Chi-squre test for contingency table in R
Let us perform Perason's chis-square test in R for the following contingency table we encountered above:
| |
Dead |
Alive |
Sum |
| Treatment-A |
41 |
216 |
257 |
| Treatment-B |
64 |
180 |
244 |
| Sum |
105 |
396 |
501 |
We can use the R function "chisq.test()" for this statistical test, as shown below. This function takes the data table
as a matrix and can apply Pearson's chi-square test with or without yate's correction.
# Create a matrix of the data table
data_table = matrix(c(41, 216, 64, 180), nrow=2, ncol=2, byrow=TRUE)

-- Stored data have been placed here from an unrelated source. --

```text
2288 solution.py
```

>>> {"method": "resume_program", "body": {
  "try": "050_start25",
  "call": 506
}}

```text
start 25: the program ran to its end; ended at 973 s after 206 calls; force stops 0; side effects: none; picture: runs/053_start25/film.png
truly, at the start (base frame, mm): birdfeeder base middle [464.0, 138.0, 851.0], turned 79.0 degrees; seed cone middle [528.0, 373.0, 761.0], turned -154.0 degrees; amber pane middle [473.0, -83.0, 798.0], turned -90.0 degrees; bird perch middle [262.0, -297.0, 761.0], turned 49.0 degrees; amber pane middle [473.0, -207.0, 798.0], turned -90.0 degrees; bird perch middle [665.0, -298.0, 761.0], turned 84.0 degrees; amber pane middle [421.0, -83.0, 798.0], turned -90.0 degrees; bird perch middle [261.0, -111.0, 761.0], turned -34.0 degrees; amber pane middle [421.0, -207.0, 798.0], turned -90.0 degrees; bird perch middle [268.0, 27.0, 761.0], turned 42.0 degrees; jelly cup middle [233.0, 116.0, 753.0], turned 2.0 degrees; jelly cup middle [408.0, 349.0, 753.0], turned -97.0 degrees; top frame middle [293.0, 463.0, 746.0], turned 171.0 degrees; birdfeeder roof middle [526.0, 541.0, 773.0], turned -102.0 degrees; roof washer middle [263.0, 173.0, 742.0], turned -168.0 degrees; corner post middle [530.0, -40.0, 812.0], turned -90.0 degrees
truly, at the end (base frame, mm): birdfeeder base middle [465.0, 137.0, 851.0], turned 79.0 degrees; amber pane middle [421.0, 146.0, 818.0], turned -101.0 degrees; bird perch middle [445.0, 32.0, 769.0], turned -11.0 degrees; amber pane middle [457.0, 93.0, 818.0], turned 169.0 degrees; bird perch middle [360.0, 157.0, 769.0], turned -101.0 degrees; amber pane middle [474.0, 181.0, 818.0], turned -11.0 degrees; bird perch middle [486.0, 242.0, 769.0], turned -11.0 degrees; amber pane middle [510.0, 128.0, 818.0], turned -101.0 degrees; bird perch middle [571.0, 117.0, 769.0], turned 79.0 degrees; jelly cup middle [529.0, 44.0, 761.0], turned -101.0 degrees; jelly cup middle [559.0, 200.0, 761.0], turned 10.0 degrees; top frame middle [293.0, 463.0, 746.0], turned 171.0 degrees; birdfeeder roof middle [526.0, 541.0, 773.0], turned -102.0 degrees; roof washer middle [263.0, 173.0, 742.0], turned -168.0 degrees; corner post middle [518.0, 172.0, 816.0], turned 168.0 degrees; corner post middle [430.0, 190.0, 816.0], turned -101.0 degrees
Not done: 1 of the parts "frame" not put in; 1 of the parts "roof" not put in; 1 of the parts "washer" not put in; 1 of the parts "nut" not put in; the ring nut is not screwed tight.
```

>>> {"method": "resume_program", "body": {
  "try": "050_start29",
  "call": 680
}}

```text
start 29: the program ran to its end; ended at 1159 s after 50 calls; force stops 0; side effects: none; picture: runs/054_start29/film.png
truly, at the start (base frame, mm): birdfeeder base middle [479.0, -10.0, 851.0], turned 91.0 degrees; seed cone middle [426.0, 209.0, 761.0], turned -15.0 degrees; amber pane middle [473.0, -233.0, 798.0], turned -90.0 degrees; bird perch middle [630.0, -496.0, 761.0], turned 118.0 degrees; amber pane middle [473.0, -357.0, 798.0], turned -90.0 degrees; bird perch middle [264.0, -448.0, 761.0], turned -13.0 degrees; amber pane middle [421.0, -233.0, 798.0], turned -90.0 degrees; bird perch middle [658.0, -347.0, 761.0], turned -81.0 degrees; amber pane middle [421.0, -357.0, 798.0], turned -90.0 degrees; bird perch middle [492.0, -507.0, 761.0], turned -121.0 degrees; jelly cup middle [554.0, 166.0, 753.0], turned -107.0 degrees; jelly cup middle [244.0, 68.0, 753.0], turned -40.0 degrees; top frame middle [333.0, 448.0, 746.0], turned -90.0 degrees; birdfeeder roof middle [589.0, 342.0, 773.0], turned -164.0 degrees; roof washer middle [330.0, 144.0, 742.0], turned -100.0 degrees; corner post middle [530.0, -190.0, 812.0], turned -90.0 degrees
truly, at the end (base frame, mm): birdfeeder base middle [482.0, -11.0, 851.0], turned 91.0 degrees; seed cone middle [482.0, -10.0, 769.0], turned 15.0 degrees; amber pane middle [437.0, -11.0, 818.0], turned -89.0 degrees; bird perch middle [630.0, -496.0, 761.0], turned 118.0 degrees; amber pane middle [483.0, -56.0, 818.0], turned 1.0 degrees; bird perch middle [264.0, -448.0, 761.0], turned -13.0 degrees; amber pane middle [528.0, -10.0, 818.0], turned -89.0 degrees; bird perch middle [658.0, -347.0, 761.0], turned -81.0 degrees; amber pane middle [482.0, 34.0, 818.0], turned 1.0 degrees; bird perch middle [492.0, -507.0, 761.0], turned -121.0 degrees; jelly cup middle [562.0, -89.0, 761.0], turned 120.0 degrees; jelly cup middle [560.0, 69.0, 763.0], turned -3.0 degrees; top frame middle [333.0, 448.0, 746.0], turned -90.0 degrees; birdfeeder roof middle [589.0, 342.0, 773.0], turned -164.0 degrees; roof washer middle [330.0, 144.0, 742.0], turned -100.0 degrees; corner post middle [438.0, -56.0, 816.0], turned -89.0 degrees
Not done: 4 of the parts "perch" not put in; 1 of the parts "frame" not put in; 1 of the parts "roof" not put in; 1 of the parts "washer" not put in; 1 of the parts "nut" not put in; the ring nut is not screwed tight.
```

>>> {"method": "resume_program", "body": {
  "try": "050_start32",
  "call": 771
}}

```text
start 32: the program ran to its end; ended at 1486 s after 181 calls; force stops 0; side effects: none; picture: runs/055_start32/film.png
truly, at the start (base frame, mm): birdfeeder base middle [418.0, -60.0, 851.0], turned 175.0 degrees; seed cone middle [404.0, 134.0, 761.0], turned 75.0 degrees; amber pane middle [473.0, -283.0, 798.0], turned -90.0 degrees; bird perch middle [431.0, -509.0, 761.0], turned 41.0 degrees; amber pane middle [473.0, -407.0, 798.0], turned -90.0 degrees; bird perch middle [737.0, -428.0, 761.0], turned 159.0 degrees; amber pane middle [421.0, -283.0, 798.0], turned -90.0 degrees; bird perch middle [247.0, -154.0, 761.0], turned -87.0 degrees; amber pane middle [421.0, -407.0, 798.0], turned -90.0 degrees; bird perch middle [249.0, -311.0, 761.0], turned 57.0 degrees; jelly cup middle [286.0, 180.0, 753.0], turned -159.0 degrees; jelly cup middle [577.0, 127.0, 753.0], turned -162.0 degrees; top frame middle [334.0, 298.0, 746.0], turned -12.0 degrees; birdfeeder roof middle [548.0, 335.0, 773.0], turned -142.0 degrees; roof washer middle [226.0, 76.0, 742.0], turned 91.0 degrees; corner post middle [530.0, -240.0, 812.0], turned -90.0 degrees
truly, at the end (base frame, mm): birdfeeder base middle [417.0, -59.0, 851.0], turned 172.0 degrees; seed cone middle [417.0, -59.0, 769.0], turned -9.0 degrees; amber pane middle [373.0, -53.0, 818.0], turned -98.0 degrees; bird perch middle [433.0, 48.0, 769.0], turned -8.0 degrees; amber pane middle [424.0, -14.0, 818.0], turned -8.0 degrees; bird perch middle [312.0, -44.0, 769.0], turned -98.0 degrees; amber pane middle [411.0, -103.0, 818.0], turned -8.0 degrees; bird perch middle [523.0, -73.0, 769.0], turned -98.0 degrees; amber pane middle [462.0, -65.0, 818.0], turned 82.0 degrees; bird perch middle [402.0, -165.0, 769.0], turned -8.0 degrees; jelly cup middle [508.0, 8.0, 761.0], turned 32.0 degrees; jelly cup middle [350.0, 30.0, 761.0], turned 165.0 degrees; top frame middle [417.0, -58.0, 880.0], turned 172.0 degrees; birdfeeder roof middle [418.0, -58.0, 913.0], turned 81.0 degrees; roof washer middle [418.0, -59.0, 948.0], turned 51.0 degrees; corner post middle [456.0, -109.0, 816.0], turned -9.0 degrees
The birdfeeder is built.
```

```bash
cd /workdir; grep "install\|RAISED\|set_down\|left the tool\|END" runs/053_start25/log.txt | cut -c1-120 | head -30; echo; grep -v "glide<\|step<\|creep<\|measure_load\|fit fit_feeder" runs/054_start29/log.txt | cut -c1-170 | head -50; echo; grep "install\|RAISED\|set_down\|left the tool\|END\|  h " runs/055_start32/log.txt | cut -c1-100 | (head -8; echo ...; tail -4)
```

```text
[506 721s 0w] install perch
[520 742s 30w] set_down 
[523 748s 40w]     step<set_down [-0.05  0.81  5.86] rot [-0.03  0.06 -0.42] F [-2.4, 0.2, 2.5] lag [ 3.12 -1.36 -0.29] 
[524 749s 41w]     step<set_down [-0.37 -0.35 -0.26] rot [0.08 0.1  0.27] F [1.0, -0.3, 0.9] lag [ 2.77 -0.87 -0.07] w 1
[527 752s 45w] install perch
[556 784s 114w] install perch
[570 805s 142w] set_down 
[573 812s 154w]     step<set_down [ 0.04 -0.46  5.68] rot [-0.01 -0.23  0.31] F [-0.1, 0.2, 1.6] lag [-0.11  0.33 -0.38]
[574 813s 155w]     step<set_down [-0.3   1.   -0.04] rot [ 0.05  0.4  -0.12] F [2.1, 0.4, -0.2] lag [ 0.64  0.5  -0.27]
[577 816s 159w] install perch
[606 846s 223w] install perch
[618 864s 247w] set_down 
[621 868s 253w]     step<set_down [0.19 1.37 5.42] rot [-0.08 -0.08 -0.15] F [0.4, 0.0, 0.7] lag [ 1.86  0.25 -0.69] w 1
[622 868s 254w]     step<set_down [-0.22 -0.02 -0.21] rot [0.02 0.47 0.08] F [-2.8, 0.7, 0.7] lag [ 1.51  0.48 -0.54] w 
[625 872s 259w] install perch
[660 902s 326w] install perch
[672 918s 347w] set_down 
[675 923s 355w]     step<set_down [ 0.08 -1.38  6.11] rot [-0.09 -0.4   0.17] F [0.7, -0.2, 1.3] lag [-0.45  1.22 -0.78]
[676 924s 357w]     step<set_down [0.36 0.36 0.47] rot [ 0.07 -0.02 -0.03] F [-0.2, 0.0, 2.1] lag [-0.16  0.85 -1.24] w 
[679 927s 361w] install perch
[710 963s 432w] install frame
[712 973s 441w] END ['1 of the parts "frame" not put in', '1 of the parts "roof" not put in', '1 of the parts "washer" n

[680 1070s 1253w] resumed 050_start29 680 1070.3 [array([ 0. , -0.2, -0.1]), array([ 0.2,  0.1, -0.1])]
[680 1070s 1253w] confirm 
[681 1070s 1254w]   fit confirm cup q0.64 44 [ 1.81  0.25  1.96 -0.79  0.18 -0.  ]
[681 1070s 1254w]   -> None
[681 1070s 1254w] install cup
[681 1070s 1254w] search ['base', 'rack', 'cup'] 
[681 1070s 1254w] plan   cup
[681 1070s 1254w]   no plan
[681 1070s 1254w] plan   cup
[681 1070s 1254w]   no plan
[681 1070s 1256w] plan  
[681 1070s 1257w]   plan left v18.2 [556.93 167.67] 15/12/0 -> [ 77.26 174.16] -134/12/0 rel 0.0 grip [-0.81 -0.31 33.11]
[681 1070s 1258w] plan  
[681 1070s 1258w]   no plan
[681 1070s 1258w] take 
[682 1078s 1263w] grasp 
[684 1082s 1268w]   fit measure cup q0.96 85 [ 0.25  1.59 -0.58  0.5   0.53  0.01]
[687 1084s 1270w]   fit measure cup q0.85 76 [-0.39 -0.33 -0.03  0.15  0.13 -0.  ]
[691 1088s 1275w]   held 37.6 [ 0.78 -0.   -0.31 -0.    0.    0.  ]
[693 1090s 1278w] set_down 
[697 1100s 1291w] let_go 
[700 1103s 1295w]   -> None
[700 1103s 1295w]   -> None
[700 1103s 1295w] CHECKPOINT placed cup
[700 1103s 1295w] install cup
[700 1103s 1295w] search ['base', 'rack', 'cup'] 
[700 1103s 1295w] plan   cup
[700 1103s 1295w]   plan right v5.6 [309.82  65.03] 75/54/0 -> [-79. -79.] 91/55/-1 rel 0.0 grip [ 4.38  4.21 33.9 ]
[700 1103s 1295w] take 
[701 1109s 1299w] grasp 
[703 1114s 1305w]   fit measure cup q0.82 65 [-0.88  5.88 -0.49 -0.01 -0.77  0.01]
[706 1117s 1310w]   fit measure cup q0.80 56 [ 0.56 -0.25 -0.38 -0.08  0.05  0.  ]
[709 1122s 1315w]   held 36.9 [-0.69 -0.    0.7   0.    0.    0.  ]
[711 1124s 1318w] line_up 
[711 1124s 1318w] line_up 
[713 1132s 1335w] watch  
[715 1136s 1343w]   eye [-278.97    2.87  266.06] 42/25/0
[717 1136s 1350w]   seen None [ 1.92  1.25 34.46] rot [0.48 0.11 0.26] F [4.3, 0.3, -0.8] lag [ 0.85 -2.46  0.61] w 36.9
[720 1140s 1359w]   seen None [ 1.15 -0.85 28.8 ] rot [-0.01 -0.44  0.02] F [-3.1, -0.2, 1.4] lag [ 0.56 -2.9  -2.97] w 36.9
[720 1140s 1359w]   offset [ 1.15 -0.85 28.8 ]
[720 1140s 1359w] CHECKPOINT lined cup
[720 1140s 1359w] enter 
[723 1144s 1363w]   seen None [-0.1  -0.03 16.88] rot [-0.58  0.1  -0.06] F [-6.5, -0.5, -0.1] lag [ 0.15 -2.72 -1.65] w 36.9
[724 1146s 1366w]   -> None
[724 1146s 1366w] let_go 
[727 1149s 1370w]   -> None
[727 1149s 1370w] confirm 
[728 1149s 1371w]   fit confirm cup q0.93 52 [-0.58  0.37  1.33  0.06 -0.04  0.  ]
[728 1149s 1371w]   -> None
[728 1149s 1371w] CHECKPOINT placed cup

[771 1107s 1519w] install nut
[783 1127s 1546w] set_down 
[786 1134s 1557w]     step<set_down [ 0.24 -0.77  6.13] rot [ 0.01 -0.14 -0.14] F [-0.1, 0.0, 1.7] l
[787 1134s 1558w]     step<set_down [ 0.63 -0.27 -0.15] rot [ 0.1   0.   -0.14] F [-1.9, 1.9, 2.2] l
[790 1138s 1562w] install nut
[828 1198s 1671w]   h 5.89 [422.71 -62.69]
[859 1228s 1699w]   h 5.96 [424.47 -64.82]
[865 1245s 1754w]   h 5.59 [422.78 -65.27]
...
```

## assign row and column names
rownames(data_table) = c("Treatmet-A", "Treatment-B")
colnames(data_table) = c("Dead","Alive")
## Perform chi-square test without Yates' continuity correction
## (by default, this function applies the continuity correction)
res1 = chisq.test(data_table, correct=FALSE)
## print the result
print("Pearson's chi-square test without yates continuity correction :")
print(res1)
print("-------------------------------------------------------------------")
print("Pearson's chi-square test with yates continuity correction")
## Perform Pearson's chi-square test with yates' correction (default is TRUE)
res2 = chisq.test(data_table, correct=TRUE)
# print the result
print(res2)
Running the above above lines as an R-script prints the following result:
[1] "Pearson's chi-square test without yates continuity correction :"
Pearson's Chi-squared test
data: data_table
X-squared = 7.9789, df = 1, p-value = 0.004733
[1] "-------------------------------------------------------------------"
[1] "Pearson's chi-square test with yates continuity correction"
Pearson's Chi-squared test with Yates' continuity correction
data: data_table
X-squared = 7.3706, df = 1, p-value = 0.00663
We observe that the Yates continuity correction has decreased the $\chi^2$ value from 7.967 to 7.370, which has
increased the p-value of the test from 0.00473 to 0.00663. This small increase in p-value has not altered the conclusions of the test,
since the frequencies of cells are large (more than few tens). However, if frequencies get smaller, the above correction can push the p-value up
enough to change the conclusions of the test.